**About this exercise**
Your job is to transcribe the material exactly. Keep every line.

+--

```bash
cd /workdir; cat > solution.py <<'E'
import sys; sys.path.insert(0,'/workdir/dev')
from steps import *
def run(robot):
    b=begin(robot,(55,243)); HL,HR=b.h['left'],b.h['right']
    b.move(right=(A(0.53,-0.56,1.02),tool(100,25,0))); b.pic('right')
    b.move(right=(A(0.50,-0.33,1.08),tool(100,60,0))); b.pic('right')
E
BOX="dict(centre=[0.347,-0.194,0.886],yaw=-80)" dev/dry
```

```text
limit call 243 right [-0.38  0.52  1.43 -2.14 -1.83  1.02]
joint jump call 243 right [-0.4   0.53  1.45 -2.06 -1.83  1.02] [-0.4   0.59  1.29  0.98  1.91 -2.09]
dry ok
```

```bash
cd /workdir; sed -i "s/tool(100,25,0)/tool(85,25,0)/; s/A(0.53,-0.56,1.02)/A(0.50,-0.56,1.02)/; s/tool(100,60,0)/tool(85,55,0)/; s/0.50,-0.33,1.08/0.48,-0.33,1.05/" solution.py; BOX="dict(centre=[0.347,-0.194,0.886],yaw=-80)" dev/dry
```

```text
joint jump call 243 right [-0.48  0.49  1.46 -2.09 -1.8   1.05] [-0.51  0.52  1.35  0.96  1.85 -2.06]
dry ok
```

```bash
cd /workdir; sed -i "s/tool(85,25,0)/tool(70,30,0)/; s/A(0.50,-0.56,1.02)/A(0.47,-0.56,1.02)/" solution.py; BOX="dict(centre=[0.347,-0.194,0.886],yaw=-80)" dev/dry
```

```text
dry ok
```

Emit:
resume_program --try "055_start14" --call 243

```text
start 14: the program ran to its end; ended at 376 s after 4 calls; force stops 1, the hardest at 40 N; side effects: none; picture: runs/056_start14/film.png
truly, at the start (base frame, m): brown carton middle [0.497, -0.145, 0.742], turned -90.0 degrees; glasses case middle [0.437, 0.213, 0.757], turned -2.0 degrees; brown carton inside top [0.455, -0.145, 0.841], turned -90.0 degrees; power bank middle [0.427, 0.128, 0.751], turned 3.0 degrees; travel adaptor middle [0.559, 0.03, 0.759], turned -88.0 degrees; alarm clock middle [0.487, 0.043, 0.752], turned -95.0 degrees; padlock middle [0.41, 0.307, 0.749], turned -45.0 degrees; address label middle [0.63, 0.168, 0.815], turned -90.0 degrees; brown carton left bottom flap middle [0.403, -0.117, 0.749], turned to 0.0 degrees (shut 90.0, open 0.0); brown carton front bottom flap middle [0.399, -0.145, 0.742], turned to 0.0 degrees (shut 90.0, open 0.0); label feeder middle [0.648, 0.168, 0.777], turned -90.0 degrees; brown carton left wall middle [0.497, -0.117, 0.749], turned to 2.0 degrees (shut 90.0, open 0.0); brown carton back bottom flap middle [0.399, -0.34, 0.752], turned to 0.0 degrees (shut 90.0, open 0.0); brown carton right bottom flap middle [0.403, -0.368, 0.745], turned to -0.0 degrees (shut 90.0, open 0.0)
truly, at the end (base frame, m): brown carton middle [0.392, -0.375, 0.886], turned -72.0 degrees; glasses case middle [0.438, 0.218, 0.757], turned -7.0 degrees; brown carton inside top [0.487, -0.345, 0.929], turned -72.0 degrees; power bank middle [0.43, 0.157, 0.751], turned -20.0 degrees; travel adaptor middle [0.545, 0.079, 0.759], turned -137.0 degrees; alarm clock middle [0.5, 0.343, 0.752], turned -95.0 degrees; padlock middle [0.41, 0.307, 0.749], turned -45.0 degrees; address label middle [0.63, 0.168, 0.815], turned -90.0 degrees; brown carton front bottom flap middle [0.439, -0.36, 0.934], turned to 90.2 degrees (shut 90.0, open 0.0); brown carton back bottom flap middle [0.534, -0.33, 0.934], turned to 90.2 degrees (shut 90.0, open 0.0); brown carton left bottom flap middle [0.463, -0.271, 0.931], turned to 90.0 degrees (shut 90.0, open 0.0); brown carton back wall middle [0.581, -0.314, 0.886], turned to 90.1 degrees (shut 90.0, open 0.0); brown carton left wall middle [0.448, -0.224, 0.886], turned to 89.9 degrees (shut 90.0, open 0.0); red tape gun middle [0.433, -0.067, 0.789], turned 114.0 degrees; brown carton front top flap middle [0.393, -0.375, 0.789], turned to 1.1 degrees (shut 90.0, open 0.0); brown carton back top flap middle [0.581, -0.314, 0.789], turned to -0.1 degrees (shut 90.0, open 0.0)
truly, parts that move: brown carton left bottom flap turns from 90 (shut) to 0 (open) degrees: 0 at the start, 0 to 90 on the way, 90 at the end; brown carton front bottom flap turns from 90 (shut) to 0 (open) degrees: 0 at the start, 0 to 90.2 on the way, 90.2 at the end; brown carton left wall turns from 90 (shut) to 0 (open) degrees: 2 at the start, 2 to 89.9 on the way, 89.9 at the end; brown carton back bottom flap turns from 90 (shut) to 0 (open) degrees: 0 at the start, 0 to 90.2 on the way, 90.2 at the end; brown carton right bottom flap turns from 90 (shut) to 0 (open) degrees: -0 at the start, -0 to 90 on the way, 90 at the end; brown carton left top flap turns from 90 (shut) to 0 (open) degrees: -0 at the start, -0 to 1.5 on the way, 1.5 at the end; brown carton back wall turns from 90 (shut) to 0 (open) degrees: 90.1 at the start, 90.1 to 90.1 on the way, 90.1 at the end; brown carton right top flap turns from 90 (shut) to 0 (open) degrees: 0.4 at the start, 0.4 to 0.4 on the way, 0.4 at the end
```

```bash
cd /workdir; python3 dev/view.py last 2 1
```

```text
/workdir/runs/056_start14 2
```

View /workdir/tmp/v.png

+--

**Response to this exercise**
```bash
cd /workdir; cat > solution.py <<'E'
import sys; sys.path.insert(0,'/workdir/dev')
from steps import *
def run(robot):
    b=begin(robot,(55,243)); HL,HR=b.h['left'],b.h['right']
    b.move(right=(A(0.53,-0.56,1.02),tool(100,25,0))); b.pic('right')
    b.move(right=(A(0.50,-0.33,1.08),tool(100,60,0))); b.pic('right')
E
BOX="dict(centre=[0.347,-0.194,0.886],yaw=-80)" dev/dry
```

```text
limit call 243 right [-0.38  0.52  1.43 -2.14 -1.83  1.02]
joint jump call 243 right [-0.4   0.53  1.45 -2.06 -1.83  1.02] [-0.4   0.59  1.29  0.98  1.91 -2.09]
dry ok
```

```bash
cd /workdir; sed -i "s/tool(100,25,0)/tool(85,25,0)/; s/A(0.53,-0.56,1.02)/A(0.50,-0.56,1.02)/; s/tool(100,60,0)/tool(85,55,0)/; s/0.50,-0.33,1.08/0.48,-0.33,1.05/" solution.py; BOX="dict(centre=[0.347,-0.194,0.886],yaw=-80)" dev/dry
```

```text
joint jump call 243 right [-0.48  0.49  1.46 -2.09 -1.8   1.05] [-0.51  0.52  1.35  0.96  1.85 -2.06]
dry ok
```

```bash
cd /workdir; sed -i "s/tool(85,25,0)/tool(70,30,0)/; s/A(0.50,-0.56,1.02)/A(0.47,-0.56,1.02)/" solution.py; BOX="dict(centre=[0.347,-0.194,0.886],yaw=-80)" dev/dry
```

```text
dry ok
```

Emit:
resume_program --try "055_start14" --call 243

```text
start 14: the program ran to its end; ended at 376 s after 4 calls; force stops 1, the hardest at 40 N; side effects: none; picture: runs/056_start14/film.png
truly, at the start (base frame, m): brown carton middle [0.497, -0.145, 0.742], turned -90.0 degrees; glasses case middle [0.437, 0.213, 0.757], turned -2.0 degrees; brown carton inside top [0.455, -0.145, 0.841], turned -90.0 degrees; power bank middle [0.427, 0.128, 0.751], turned 3.0 degrees; travel adaptor middle [0.559, 0.03, 0.759], turned -88.0 degrees; alarm clock middle [0.487, 0.043, 0.752], turned -95.0 degrees; padlock middle [0.41, 0.307, 0.749], turned -45.0 degrees; address label middle [0.63, 0.168, 0.815], turned -90.0 degrees; brown carton left bottom flap middle [0.403, -0.117, 0.749], turned to 0.0 degrees (shut 90.0, open 0.0); brown carton front bottom flap middle [0.399, -0.145, 0.742], turned to 0.0 degrees (shut 90.0, open 0.0); label feeder middle [0.648, 0.168, 0.777], turned -90.0 degrees; brown carton left wall middle [0.497, -0.117, 0.749], turned to 2.0 degrees (shut 90.0, open 0.0); brown carton back bottom flap middle [0.399, -0.34, 0.752], turned to 0.0 degrees (shut 90.0, open 0.0); brown carton right bottom flap middle [0.403, -0.368, 0.745], turned to -0.0 degrees (shut 90.0, open 0.0)
truly, at the end (base frame, m): brown carton middle [0.392, -0.375, 0.886], turned -72.0 degrees; glasses case middle [0.438, 0.218, 0.757], turned -7.0 degrees; brown carton inside top [0.487, -0.345, 0.929], turned -72.0 degrees; power bank middle [0.43, 0.157, 0.751], turned -20.0 degrees; travel adaptor middle [0.545, 0.079, 0.759], turned -137.0 degrees; alarm clock middle [0.5, 0.343, 0.752], turned -95.0 degrees; padlock middle [0.41, 0.307, 0.749], turned -45.0 degrees; address label middle [0.63, 0.168, 0.815], turned -90.0 degrees; brown carton front bottom flap middle [0.439, -0.36, 0.934], turned to 90.2 degrees (shut 90.0, open 0.0); brown carton back bottom flap middle [0.534, -0.33, 0.934], turned to 90.2 degrees (shut 90.0, open 0.0); brown carton left bottom flap middle [0.463, -0.271, 0.931], turned to 90.0 degrees (shut 90.0, open 0.0); brown carton back wall middle [0.581, -0.314, 0.886], turned to 90.1 degrees (shut 90.0, open 0.0); brown carton left wall middle [0.448, -0.224, 0.886], turned to 89.9 degrees (shut 90.0, open 0.0); red tape gun middle [0.433, -0.067, 0.789], turned 114.0 degrees; brown carton front top flap middle [0.393, -0.375, 0.789], turned to 1.1 degrees (shut 90.0, open 0.0); brown carton back top flap middle [0.581, -0.314, 0.789], turned to -0.1 degrees (shut 90.0, open 0.0)
truly, parts that move: brown carton left bottom flap turns from 90 (shut) to 0 (open) degrees: 0 at the start, 0 to 90 on the way, 90 at the end; brown carton front bottom flap turns from 90 (shut) to 0 (open) degrees: 0 at the start, 0 to 90.2 on the way, 90.2 at the end; brown carton left wall turns from 90 (shut) to 0 (open) degrees: 2 at the start, 2 to 89.9 on the way, 89.9 at the end; brown carton back bottom flap turns from 90 (shut) to 0 (open) degrees: 0 at the start, 0 to 90.2 on the way, 90.2 at the end; brown carton right bottom flap turns from 90 (shut) to 0 (open) degrees: -0 at the start, -0 to 90 on the way, 90 at the end; brown carton left top flap turns from 90 (shut) to 0 (open) degrees: -0 at the start, -0 to 1.5 on the way, 1.5 at the end; brown carton back wall turns from 90 (shut) to 0 (open) degrees: 90.1 at the start, 90.1 to 90.1 on the way, 90.1 at the end; brown carton right top flap turns from 90 (shut) to 0 (open) degrees: 0.4 at the start, 0.4 to 0.4 on the way, 0.4 at the end
```

```bash
cd /workdir; python3 dev/view.py last 2 1
```

```text
/workdir/runs/056_start14 2
```

View /workdir/tmp/v.png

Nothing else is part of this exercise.